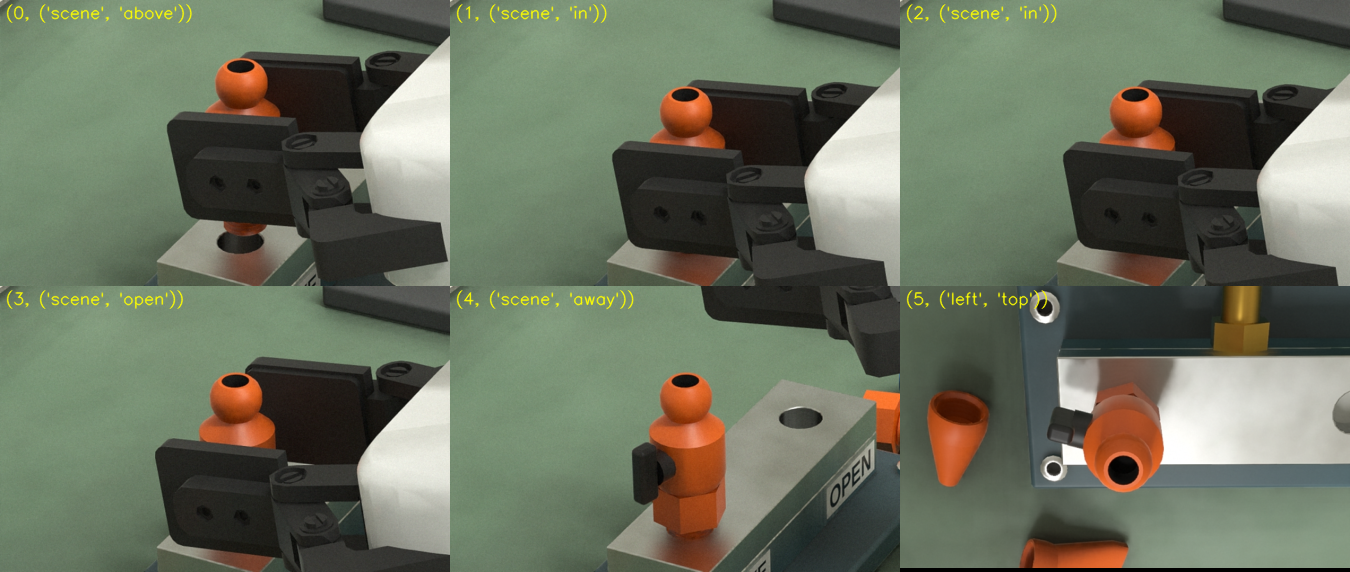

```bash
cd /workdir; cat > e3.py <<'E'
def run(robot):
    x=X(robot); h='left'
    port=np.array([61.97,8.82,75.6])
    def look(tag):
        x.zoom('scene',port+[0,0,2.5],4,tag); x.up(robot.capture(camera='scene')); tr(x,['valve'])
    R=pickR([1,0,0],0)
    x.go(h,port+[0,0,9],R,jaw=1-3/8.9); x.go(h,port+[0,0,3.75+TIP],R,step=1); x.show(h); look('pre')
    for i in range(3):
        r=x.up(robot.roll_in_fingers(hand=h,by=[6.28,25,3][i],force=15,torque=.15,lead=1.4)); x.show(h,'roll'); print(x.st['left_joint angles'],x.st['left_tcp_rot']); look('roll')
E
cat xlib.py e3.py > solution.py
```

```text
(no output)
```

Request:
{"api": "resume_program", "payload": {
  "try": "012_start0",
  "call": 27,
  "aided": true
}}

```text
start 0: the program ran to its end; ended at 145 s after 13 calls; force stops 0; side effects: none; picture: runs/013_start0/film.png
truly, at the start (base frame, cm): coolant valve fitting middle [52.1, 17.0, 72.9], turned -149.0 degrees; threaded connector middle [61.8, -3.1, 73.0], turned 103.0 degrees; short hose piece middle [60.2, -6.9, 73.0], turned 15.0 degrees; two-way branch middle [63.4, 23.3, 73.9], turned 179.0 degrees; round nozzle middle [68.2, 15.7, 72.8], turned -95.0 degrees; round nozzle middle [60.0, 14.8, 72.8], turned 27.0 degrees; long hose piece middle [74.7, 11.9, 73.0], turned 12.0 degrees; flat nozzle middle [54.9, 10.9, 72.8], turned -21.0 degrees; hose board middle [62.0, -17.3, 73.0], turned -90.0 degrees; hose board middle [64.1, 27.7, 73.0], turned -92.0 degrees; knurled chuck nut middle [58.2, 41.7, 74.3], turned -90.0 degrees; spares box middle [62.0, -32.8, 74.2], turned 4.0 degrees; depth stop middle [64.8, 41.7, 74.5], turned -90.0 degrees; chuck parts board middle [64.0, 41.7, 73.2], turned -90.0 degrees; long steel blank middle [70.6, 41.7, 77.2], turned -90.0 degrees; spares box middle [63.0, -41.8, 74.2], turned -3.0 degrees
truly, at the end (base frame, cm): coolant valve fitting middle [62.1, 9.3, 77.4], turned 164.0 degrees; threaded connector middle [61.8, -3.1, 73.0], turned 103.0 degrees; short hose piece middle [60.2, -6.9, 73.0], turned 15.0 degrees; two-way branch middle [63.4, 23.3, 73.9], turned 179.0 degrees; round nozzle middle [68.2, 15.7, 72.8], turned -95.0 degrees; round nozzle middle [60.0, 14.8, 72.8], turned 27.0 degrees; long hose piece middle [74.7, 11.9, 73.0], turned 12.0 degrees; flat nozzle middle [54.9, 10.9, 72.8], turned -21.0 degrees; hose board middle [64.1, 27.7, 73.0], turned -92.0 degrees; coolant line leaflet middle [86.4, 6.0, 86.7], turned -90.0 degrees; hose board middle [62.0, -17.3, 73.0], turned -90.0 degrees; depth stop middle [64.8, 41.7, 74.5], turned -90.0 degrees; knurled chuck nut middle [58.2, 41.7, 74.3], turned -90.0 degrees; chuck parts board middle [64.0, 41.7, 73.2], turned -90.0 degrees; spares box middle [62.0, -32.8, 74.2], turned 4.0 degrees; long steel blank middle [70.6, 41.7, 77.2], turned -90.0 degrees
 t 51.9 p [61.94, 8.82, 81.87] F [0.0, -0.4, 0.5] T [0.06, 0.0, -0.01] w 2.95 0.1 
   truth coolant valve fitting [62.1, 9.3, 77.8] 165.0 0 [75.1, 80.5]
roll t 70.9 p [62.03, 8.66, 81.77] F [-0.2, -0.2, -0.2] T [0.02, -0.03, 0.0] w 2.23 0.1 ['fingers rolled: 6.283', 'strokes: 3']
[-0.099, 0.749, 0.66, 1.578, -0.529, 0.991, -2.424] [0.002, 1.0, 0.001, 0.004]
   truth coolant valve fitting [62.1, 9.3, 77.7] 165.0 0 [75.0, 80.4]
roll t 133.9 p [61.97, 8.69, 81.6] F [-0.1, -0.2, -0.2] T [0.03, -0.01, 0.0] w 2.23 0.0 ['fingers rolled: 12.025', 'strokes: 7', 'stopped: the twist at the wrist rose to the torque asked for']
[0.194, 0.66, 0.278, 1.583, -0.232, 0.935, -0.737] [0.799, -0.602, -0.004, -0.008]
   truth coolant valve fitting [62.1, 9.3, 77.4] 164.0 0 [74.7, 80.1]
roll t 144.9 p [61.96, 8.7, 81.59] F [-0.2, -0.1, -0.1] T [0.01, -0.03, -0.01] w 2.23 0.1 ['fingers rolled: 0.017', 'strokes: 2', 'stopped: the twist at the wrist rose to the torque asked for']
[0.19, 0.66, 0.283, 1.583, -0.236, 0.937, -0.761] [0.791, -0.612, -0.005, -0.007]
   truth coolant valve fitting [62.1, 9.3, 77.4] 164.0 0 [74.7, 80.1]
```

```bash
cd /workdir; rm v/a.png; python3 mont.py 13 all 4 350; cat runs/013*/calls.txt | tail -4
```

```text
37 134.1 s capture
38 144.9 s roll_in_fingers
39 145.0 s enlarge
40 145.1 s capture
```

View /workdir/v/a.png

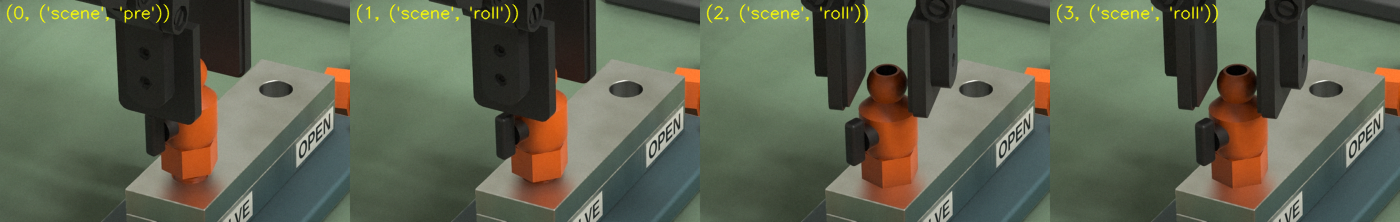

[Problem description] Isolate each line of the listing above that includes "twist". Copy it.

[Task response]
roll t 133.9 p [61.97, 8.69, 81.6] F [-0.1, -0.2, -0.2] T [0.03, -0.01, 0.0] w 2.23 0.0 ['fingers rolled: 12.025', 'strokes: 7', 'stopped: the twist at the wrist rose to the torque asked for']
roll t 144.9 p [61.96, 8.7, 81.59] F [-0.2, -0.1, -0.1] T [0.01, -0.03, -0.01] w 2.23 0.1 ['fingers rolled: 0.017', 'strokes: 2', 'stopped: the twist at the wrist rose to the torque asked for']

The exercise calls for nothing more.